SG: Oh, you know, onions, tomatoes, that kind of stuff.
Scarlett: So it comes with just onions and tomatoes? And no mayo or mustard?
SG: Well yeah, there’s mayo and mustard . . . (trails off) and peppers.
From the ‘sandwich artists’ point of view (yeah, right - I was an artist, making 150 subs in 1.5 hours at every lunch rush :rolleyes: ), some customers really are stupid, and the stupid ones spoil it for the rest of you. When some people order “everything”, they mean “everything except the things they don’t like”, which the peon is supposed to figure out using telepathy. This is apparently what you were supposed to use to figure out what kind of bread they wanted to start with (no sandwich ever gets started until you spit out what kind of bread you want. It’s like a law of physics; it cannot be repealed - it’s just the way it is.) And when I say some customers really are stupid, I mean it. I had a teenaged girl ask me one day how long a footlong sub is. Well, that would be twelve inches. Oh. Maybe she was confused by guys telling her what 8 inches is
It’s been some years since I’ve last been in a Subway, and so I don’t remember if the person who takes your order is the person who makes the sandwich. I hope that that is not the case, however, as then I would miss the opportunity to hear the following:
CUSTOMER: I want a 12" BMT on whole wheat.

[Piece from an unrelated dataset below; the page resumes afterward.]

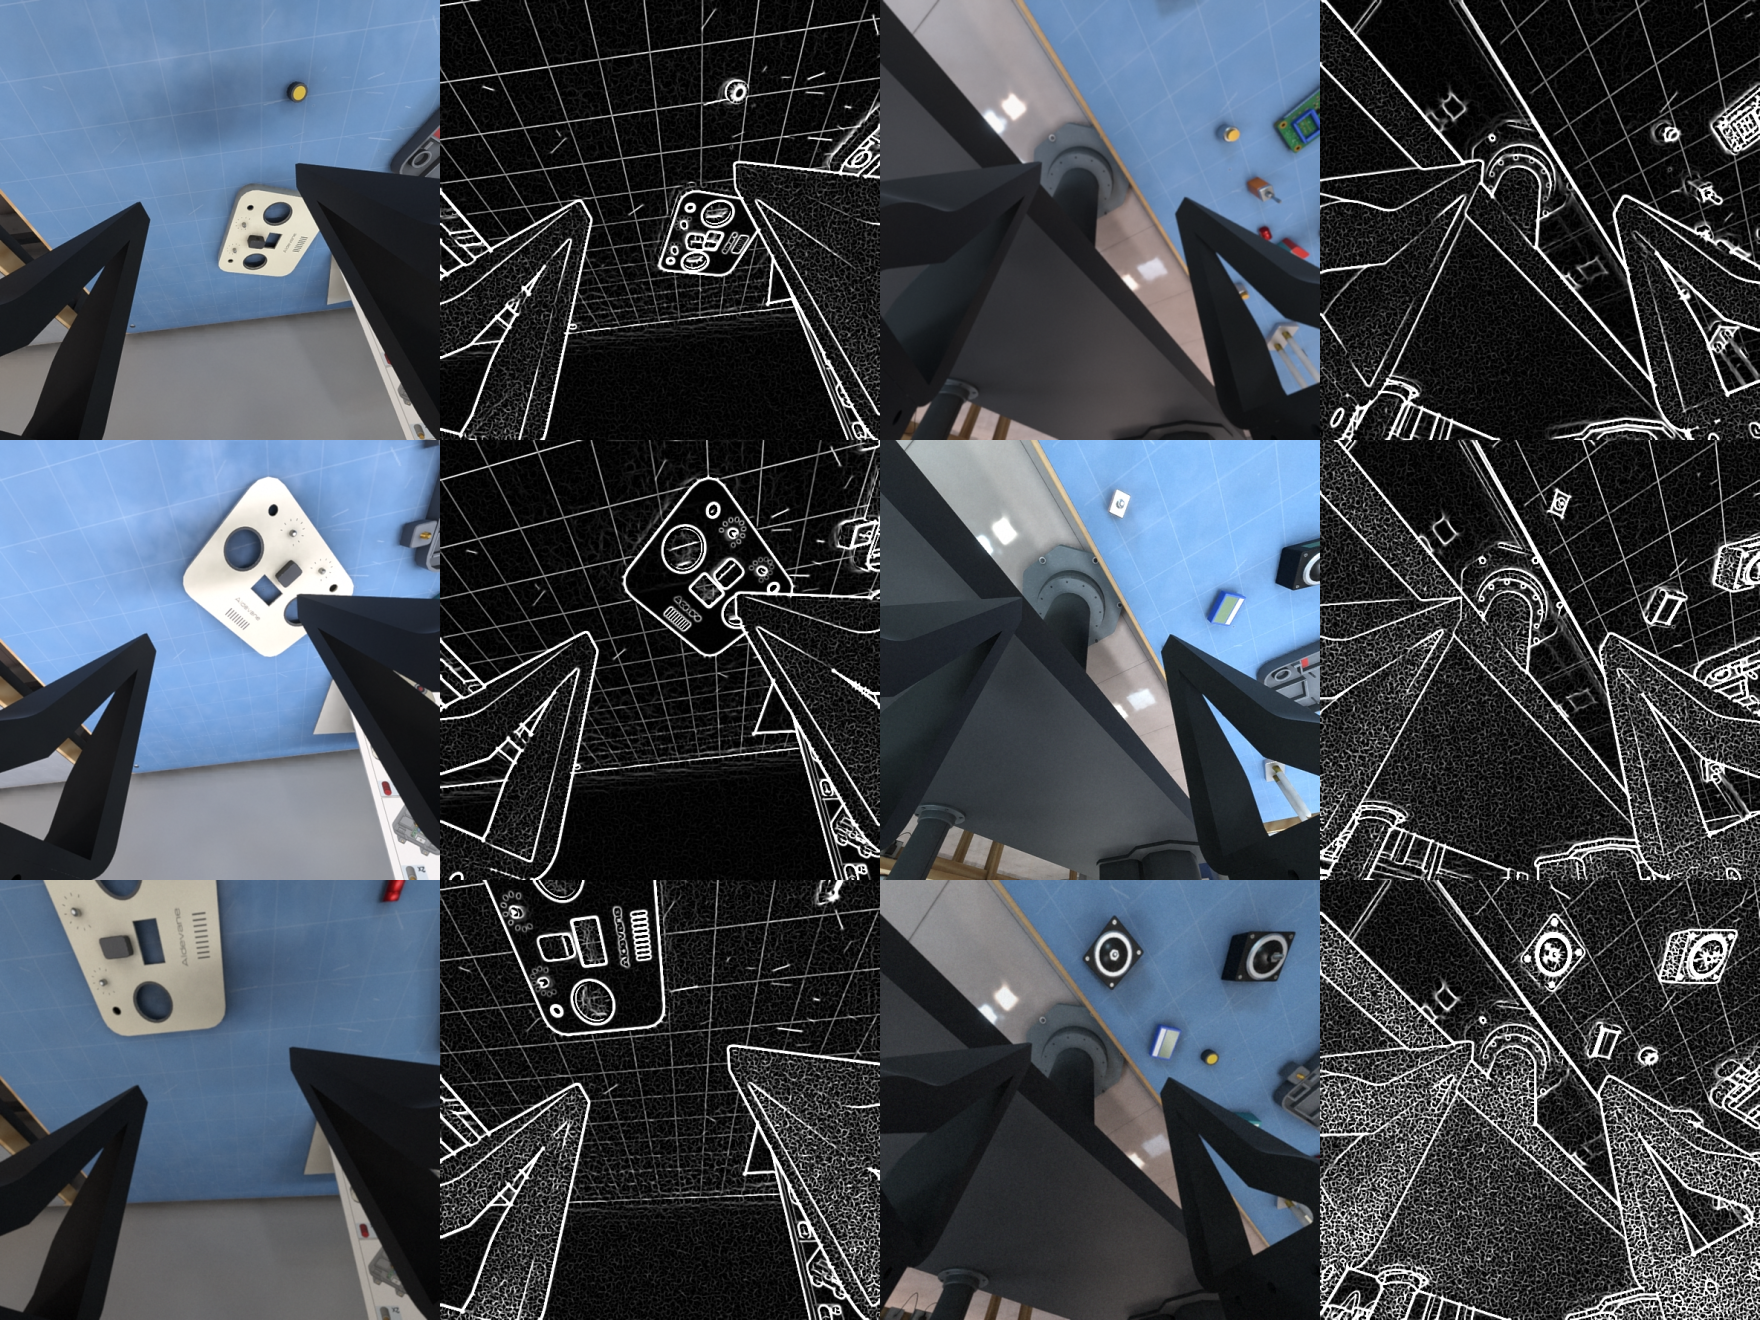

CLERK: Yes, ma'am. What would you like on that?
CUSTOMER: Everything.
CLERK: Yes, ma'am. (Raises voice) Yo, Bob, gimme a 12" BMT on whole wheat with mayonnaise, mustard, lettuce, tomatoes, onions, pickles, sweet peppers, hot peppers, pickled baby squid, goat paté, and fermented guava sauce.
CUSTOMER: I meant, everything exxcept those last three things.
[QUOTE]
*Originally posted by Zappo *
**
[QUOTE
Y’see, in Philadelphia the really good sandwiches are called hoagies.
One gets a sub at 7-11, Subway, or the Navy Yard. And they taste the same at all three places.
Zappo
Native Philadelphian who is still pissed that there are no decent Italian rolls in Harrisburg **[/QUOTE]
I grew up 20 miles from Philly, I was translating for the Deleware valley impaired. I second the Italian roll sentiment, they can’t do it right in Pittsburgh. And they think a cheesesteak is a big burger with fries and coleslaw on it. shudder
I have been to Philly DOZENS of times. Many of these times, the natives I know take me out for “Philly Cheesesteaks”. I have never had a good one. I’ve been to every damn cheesesteak place in the city, and it’s always the same thing: Untoasted rolls with steak-ums and Cheese-Whiz. Is this what you call good? If so, I will make you a Baltimore style cheesesteak and knock your socks off.
ahem…
Yes, I’ll take a 6inch BMT on wheat with everything.
Yes, everything means with everything.
Yes, everything means I’d like lettuce, tomatoes, and everything.
Yes, everything means I’d like mustard and mayo
Yes, everything means I would like hot peppers.
Yes, everything means I’d like vinegar and oil.
Yes, everything means I’d like salt and pepper.
You may be on to something here. I love Subway, and go all the time when I’m away from Bmore (like here at school–it’s the closest edible food). At home, however, all the Subways are kinda skeezy. Also, I can get better food right nearby.
This is not limited to Subway. I work at a grocery store, and I’ve helped in the deli on occasion. At least twice a day, the exact same thing would happen.
Me: And what would you like on it?
Idiot Customer: Whatever.
Me: You get whatever you want.
IC: Well, whatever it comes with is fine.
It’s so fucking maddening. I don’t know how to make customers understand that YOU GET WHATEVER YOU WANT ON IT. ANYTHING ON THAT MAKE TABLE IN FRONT OF YOU IS YOURS. I can’t stand the deli.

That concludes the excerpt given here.